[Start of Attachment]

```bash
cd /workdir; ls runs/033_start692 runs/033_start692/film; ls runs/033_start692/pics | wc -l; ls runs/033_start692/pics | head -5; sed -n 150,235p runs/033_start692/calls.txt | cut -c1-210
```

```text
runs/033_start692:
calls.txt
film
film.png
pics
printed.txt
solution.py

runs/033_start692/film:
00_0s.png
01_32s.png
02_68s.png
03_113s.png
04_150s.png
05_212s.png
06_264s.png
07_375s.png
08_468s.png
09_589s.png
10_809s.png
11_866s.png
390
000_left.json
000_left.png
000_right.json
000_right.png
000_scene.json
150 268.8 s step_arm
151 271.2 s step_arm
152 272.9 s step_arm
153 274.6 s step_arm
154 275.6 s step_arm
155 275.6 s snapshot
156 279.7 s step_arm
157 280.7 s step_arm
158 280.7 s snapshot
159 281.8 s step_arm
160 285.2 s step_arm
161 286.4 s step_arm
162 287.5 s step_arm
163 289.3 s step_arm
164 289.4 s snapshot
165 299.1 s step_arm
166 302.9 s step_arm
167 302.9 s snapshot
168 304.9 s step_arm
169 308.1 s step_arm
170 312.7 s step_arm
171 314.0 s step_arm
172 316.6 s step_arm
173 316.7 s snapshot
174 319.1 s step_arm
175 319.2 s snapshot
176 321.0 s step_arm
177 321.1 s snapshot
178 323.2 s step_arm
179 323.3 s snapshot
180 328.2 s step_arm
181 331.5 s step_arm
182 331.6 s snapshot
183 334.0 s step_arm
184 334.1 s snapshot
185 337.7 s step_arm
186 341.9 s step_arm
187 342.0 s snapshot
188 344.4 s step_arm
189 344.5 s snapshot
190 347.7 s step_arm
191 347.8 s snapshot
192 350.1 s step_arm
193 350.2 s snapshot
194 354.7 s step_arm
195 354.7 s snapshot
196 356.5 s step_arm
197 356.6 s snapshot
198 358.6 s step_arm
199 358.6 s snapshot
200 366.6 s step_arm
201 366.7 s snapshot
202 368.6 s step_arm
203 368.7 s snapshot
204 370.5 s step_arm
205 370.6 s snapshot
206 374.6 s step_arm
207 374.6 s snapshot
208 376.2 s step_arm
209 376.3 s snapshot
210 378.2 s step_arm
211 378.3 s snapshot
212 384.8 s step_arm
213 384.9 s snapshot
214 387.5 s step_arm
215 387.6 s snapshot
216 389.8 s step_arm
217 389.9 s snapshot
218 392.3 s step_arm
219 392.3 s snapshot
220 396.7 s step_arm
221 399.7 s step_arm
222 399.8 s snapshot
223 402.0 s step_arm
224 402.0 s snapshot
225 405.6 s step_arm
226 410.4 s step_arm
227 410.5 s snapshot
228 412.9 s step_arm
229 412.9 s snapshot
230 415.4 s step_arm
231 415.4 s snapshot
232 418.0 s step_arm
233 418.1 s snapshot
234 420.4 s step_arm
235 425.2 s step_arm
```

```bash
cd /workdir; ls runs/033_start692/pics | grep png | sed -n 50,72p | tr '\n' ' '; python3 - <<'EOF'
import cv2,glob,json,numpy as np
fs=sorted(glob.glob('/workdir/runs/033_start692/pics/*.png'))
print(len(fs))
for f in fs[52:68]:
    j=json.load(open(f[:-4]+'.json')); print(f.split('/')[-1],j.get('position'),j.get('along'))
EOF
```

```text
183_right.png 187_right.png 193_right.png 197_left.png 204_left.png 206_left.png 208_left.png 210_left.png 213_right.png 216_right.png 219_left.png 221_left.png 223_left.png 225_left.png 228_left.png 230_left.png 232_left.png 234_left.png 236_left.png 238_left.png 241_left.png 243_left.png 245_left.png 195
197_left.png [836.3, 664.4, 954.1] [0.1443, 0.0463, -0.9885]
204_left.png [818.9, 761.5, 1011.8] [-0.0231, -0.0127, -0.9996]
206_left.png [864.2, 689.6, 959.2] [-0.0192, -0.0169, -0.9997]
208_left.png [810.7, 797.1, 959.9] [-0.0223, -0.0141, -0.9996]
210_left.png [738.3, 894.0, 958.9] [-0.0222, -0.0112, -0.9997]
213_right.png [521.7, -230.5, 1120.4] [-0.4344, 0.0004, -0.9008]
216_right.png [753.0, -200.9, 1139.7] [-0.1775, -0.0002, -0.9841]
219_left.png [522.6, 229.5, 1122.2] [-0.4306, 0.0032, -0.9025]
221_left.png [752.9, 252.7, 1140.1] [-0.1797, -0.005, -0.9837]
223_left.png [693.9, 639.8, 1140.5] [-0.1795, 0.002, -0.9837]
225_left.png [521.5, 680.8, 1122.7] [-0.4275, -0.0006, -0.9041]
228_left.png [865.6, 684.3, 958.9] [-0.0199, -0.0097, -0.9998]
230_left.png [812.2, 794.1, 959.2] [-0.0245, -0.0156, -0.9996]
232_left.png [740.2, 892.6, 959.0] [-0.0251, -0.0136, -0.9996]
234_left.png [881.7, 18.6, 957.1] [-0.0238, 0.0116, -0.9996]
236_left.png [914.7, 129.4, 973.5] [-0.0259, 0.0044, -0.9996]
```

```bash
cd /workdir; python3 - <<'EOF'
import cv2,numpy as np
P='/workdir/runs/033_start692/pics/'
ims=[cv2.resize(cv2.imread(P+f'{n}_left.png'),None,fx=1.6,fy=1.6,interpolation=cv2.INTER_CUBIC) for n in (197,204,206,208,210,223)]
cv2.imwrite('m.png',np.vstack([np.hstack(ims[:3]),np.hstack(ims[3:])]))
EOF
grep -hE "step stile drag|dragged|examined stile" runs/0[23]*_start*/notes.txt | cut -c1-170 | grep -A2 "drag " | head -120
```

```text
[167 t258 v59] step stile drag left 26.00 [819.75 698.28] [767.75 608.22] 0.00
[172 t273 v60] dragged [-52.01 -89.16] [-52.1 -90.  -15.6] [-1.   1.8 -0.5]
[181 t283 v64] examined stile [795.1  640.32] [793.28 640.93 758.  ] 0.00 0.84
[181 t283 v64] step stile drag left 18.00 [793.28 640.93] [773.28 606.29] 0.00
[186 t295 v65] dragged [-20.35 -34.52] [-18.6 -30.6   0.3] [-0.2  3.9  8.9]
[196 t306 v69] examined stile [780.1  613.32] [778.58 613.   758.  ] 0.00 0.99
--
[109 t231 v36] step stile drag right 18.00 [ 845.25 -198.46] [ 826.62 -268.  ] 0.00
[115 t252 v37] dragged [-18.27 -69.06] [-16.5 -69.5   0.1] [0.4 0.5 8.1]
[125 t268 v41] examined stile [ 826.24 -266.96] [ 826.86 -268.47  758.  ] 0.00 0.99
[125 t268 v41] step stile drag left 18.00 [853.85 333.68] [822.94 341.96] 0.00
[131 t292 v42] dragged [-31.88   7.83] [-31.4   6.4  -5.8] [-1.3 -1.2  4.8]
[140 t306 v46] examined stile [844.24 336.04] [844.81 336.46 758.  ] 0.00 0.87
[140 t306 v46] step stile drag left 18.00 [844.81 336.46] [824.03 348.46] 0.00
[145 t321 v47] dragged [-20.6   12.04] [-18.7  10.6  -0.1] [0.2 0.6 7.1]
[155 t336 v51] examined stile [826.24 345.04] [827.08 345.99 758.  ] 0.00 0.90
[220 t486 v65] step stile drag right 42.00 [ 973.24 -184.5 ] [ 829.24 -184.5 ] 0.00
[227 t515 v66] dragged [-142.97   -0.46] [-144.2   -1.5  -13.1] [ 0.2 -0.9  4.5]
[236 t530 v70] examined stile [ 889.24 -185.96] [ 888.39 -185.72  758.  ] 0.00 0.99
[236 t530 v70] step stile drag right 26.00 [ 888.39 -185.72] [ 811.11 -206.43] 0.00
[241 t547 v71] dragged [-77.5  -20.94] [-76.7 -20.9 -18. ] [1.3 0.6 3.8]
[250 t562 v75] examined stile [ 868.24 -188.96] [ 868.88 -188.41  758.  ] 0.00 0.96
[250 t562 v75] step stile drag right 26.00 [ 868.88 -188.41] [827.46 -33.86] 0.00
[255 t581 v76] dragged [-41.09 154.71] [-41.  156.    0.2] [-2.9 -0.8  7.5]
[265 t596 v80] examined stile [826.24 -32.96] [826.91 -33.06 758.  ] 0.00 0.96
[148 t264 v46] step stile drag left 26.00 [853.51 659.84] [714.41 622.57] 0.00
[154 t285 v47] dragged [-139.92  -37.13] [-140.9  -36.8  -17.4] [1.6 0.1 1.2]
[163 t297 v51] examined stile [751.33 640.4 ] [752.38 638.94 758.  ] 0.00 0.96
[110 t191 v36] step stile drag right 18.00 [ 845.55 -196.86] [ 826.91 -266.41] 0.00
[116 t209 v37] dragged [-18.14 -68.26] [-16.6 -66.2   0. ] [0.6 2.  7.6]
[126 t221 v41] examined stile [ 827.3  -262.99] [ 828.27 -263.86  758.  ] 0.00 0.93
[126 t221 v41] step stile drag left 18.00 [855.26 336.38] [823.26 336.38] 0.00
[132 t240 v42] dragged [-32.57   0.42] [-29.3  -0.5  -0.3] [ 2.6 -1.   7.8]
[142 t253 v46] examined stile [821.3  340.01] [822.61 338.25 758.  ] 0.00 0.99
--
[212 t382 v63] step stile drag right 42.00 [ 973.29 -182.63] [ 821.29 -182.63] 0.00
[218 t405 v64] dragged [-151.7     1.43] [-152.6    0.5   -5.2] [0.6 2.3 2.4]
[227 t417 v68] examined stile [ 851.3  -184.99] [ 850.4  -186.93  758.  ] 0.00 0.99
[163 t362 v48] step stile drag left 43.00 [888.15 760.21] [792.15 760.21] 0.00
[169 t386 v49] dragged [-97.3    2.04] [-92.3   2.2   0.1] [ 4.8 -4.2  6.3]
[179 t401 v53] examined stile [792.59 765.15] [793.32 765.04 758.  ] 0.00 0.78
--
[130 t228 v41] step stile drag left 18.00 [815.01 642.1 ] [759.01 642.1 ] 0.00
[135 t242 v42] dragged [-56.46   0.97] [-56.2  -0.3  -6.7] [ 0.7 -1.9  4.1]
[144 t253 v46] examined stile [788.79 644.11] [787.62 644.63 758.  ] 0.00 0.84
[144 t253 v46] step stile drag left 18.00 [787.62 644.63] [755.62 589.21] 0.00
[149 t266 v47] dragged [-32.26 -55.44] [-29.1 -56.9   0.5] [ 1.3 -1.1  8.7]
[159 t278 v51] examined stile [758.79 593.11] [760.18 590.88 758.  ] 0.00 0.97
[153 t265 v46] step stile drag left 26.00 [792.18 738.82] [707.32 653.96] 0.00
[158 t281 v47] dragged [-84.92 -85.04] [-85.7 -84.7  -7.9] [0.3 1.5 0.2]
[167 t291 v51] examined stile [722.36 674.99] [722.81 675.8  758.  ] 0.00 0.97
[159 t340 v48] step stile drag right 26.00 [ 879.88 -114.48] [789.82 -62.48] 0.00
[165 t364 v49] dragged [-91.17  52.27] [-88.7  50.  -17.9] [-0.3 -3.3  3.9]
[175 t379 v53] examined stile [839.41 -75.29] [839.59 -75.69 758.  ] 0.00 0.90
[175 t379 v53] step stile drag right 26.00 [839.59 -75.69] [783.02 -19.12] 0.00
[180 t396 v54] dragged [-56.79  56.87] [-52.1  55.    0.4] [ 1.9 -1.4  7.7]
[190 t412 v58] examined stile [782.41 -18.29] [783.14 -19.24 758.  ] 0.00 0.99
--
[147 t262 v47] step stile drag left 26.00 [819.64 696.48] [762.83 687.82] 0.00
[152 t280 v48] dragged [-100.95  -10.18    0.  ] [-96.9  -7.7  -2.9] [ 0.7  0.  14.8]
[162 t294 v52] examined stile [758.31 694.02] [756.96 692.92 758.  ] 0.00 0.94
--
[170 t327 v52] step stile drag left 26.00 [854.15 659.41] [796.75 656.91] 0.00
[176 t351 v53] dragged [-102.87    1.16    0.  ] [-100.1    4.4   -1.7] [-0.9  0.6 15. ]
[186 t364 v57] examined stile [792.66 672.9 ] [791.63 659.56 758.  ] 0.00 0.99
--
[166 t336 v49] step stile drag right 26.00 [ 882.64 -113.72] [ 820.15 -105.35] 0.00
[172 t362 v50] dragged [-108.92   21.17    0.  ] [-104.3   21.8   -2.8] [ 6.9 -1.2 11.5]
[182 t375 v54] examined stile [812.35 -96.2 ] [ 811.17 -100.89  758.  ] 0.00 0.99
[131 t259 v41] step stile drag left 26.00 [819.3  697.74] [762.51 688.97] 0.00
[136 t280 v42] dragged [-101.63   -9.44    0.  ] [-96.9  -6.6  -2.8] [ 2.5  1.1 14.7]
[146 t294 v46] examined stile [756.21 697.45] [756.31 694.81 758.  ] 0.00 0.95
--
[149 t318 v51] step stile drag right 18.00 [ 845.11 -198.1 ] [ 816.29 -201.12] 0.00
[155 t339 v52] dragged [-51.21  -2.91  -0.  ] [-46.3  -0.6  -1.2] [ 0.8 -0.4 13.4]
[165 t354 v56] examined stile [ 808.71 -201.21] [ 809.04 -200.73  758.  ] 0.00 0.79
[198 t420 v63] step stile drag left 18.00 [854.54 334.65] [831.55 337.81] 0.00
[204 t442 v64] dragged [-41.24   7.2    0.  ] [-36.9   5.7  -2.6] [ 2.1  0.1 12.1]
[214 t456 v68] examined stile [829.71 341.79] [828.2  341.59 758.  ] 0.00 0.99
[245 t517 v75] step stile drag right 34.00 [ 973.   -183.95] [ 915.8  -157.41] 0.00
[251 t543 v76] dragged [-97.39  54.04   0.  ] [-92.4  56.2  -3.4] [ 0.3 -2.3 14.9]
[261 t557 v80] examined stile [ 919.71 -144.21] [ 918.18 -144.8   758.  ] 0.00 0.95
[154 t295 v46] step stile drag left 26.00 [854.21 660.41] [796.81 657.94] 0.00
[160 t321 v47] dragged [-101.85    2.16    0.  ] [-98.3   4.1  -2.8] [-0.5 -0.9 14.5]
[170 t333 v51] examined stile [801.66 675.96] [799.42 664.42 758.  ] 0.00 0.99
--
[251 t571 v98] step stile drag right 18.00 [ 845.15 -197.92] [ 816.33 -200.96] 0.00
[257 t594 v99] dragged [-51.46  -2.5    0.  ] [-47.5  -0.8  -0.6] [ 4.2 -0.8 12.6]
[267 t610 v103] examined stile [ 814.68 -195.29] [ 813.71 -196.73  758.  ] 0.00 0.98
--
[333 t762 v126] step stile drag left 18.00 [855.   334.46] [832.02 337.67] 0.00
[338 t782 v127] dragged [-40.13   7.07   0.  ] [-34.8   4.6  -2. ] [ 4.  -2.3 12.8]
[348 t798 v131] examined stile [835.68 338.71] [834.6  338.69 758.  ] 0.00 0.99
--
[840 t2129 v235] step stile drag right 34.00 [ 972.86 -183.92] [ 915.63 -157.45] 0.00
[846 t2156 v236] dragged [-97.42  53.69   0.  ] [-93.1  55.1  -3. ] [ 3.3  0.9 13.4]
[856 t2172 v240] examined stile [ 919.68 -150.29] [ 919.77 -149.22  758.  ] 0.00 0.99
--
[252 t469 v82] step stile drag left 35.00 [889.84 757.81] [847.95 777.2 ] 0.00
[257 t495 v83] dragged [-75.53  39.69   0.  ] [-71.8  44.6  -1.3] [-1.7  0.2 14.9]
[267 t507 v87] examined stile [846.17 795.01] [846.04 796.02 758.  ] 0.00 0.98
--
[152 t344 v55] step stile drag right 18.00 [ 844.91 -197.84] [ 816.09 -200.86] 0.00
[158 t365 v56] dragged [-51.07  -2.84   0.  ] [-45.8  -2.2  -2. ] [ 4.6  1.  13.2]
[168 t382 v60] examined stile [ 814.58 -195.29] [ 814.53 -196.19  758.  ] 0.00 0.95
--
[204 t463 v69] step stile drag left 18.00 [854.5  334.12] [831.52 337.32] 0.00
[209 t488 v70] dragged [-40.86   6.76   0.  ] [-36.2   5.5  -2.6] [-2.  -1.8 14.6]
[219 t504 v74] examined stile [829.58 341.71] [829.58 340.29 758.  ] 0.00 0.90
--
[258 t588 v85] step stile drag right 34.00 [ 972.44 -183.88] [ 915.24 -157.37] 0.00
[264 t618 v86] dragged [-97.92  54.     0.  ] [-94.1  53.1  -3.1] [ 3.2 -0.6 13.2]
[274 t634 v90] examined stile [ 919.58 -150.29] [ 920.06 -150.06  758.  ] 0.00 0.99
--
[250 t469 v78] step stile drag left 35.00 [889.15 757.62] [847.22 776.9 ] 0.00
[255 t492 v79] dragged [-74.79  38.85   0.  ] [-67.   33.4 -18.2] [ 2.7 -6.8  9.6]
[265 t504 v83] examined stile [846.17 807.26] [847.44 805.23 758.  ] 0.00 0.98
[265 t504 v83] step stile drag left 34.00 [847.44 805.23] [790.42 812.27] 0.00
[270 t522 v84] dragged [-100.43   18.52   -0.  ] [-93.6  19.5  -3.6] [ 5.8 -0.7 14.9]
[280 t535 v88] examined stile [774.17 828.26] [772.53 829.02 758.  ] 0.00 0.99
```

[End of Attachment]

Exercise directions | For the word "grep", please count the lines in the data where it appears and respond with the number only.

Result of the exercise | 2